Biology as a scientific and research domain seems to have undergone major breakthroughs and paradigm shifts every time external disciplines have intersected with it. Typically, after a given time of somewhat uneasy coexistence, the community embraces the new conceptual frame and its associated technologies as a lens through which biological phenomena can be (re)interpreted. The happy encounter between biology and chemistry gave birth to biochemistry, enzymology, and metabolism. Much later, the interest of post-war physicists for live systems brought about the onset of molecular biology, which reached its biggest milestones in the elucidation of the DNA double helix and the deciphering of the genetic code. During the many decades dominated by molecular biology and molecular genetics, the emphasis has been on mechanistic understanding of biological phenomena, enabled by rigorous hypothesis-driven approaches imported from physics and formal mathematical logic. These departed from mere trial-and-error approaches that prevailed in previous stages and have enabled all-rational understanding of many key biological processes on the same principles that govern the rest of the material world. This is, after all, the ultimate mission of science as a human endeavour: rational understanding of reality with universal laws and principles.

There are at least 3 intertwined qualities of life that can make full comprehension of living systems ultimately unreachable. First, they grow, mutate, and evolve. This means that one live object we inspect at a given moment in space and time will not be identical to the same a moment later, let alone if we perturb it to sample or measure specific properties. Second, parameters associated to specific biological devices are context-dependent. One promoter in a location of the genome will show different input–output transfer functions when placed on another site or when cells are grown under different nutritional or environmental conditions. Since the number of such possible conditions is virtually infinite, so is the variability of the parameters at stake. Finally, biological matter is often soft, i.e., not hard in a physical sense. Instead, biology is about flexible materials, plastic shapes, glues, etc. Such components also change their form, which adds another degree of difficulty to making predictions with an accuracy remotely comparable to other branches of science and technology. This does not mean that Biology escapes the laws of physics, but that its ever-growing complexity makes its complete comprehension with standard approaches unreachable—even theoretically. This is the point where machine learning and artificial intelligence (ML/AI) come to the rescue.

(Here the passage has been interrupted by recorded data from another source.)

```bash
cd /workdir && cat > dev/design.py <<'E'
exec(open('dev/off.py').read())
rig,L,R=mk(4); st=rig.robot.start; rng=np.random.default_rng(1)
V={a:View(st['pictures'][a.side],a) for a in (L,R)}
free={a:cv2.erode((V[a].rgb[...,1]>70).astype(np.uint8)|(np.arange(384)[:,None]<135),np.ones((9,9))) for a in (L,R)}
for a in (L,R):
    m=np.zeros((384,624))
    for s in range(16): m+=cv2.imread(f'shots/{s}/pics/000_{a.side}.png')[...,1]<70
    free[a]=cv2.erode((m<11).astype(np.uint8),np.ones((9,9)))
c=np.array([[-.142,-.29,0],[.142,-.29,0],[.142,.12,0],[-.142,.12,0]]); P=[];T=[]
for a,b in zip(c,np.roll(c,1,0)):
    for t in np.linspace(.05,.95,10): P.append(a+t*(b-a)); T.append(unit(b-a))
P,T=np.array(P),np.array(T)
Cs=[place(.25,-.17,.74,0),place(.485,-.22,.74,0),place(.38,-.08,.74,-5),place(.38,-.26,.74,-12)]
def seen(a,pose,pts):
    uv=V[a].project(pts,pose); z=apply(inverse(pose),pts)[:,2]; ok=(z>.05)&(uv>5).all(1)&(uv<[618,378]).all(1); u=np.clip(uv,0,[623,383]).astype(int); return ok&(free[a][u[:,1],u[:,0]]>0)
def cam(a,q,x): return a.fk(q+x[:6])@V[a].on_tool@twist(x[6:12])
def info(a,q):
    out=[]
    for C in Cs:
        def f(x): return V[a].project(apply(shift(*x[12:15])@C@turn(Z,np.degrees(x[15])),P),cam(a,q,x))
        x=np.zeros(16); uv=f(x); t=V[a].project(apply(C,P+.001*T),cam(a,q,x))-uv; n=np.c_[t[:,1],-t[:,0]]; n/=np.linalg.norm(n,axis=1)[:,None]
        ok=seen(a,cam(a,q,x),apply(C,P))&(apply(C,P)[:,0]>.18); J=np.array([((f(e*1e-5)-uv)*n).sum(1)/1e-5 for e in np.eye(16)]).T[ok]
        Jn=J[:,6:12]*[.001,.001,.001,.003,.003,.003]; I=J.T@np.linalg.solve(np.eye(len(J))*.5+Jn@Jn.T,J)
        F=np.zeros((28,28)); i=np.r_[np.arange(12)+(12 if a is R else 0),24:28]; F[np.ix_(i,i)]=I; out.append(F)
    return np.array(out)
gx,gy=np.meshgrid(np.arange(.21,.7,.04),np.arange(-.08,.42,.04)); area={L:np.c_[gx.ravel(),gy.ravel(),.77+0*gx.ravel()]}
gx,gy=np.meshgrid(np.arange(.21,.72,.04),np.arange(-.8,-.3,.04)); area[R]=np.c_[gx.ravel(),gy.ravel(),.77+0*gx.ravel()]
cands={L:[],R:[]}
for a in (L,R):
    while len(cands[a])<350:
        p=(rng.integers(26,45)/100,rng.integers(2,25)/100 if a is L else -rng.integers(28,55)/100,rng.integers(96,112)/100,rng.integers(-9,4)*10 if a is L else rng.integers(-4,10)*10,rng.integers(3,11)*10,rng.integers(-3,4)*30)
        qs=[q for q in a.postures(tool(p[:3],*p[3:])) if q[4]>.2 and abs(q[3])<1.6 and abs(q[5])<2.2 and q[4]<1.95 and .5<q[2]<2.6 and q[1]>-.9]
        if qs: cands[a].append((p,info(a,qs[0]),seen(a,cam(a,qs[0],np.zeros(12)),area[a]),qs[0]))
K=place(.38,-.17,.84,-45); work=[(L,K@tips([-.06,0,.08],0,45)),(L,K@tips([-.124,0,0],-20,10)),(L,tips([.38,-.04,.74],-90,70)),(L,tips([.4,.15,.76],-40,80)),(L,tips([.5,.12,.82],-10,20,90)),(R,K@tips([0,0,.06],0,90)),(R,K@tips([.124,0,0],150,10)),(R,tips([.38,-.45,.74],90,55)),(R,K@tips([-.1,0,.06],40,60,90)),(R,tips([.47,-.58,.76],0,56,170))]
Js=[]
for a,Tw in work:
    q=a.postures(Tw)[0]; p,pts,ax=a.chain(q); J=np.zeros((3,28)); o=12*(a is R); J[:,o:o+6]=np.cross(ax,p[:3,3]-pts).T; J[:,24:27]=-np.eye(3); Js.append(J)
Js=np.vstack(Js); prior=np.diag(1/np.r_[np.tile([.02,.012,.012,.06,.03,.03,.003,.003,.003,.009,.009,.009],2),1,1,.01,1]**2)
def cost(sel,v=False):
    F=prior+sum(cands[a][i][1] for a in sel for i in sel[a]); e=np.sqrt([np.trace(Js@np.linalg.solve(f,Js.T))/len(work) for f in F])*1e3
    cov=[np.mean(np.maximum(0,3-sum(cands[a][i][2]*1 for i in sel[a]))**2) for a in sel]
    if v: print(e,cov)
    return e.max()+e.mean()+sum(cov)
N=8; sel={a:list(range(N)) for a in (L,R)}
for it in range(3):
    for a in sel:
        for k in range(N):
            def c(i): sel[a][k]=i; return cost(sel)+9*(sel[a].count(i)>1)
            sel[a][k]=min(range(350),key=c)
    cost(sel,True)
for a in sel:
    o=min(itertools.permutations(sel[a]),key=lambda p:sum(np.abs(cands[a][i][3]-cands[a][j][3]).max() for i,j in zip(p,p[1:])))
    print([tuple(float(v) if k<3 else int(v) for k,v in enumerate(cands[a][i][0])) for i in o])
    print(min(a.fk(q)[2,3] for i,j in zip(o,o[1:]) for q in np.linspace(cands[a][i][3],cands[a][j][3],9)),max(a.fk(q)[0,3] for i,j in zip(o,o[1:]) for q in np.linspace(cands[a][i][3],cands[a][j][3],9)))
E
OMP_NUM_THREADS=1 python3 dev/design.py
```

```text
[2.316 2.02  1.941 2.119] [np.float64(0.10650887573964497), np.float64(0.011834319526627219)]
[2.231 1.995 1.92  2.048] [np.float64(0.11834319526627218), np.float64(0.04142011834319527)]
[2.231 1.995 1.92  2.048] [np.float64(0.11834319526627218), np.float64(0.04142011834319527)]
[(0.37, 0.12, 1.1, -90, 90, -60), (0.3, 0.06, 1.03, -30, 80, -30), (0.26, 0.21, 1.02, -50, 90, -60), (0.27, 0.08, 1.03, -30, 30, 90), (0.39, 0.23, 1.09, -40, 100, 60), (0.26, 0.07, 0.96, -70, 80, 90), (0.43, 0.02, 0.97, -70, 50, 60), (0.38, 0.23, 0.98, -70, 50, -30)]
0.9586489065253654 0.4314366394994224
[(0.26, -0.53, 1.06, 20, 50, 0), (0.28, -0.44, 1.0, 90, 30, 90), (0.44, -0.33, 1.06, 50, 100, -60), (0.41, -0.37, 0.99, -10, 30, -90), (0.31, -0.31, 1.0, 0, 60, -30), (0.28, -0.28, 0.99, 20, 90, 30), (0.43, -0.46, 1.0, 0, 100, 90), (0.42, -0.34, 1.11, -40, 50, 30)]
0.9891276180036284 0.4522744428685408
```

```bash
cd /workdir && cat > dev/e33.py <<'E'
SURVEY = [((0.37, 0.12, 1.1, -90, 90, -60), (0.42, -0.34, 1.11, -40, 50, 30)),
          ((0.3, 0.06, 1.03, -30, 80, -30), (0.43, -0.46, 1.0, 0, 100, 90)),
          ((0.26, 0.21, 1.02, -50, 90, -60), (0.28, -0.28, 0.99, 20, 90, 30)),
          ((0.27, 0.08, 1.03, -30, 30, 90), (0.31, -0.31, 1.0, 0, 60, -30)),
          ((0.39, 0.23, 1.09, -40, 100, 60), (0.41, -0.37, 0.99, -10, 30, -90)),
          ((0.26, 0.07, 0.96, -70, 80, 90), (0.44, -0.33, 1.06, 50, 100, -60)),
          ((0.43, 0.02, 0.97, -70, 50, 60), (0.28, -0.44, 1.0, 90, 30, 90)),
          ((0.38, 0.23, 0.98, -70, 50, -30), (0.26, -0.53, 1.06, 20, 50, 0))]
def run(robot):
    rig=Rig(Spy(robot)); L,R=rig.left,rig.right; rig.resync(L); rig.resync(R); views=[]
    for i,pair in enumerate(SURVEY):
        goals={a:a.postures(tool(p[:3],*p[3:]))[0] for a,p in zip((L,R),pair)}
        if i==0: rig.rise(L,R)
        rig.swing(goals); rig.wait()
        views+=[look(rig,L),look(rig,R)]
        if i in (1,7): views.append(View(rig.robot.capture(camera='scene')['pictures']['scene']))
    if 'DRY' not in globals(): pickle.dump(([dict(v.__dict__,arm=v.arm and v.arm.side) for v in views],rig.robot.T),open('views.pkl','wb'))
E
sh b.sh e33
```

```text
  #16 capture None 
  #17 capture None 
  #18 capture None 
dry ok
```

ML is about adopting learning algorithms whose objective is to obtain a result (e.g., patterns, rules, correlations) dependent on the input variables (data) but without assuming any prefixed interplay among them. Through the use of computational and statistical methods, such algorithms are trained to make classifications and scores with an explicit degree of reliability. On this basis, it cannot come as a surprise that the large volume of data generated by omics technologies become an excellent input for training ML platforms. In turn, they can deliver dependable predictions on specific, yet complex, biological questions that are not yet amenable to mechanistic understanding.

Mechanistic understanding from first principles anticipates solar eclipses and the successful test of the first prototype of an atomic bomb with 100% accuracy. This is hardly attainable in Biology if the phenomenon at stake has many components. On the other hand, ML-based Alpha Fold enables prediction of complex protein structures with an average accuracy of >80%. True, it is not 100% but it is good enough for moving ahead in most cases. If we accept that we cannot follow all variables of a system—in particular if they change through time and space—resorting to patterns and probabilities might enable us to nevertheless solve practical problems without knowing the underlying basis.

This raises a deeper question about how we study the composition and evolution of biological systems. As physicists gave up on describing the exact position of particles beyond a certain subatomic scale, biologists may also have to give up mechanistic understanding of live systems beyond a given level of complexity in favour of a probabilistic, experience-based approach. In specific scales, mechanistic comprehension—and thus complete predictability—could be inherently impossible. Thus, efforts in that direction are likely to be ultimately futile. Yet, we can still handle description and even understanding of biological systems in terms of chances, scores, and so on.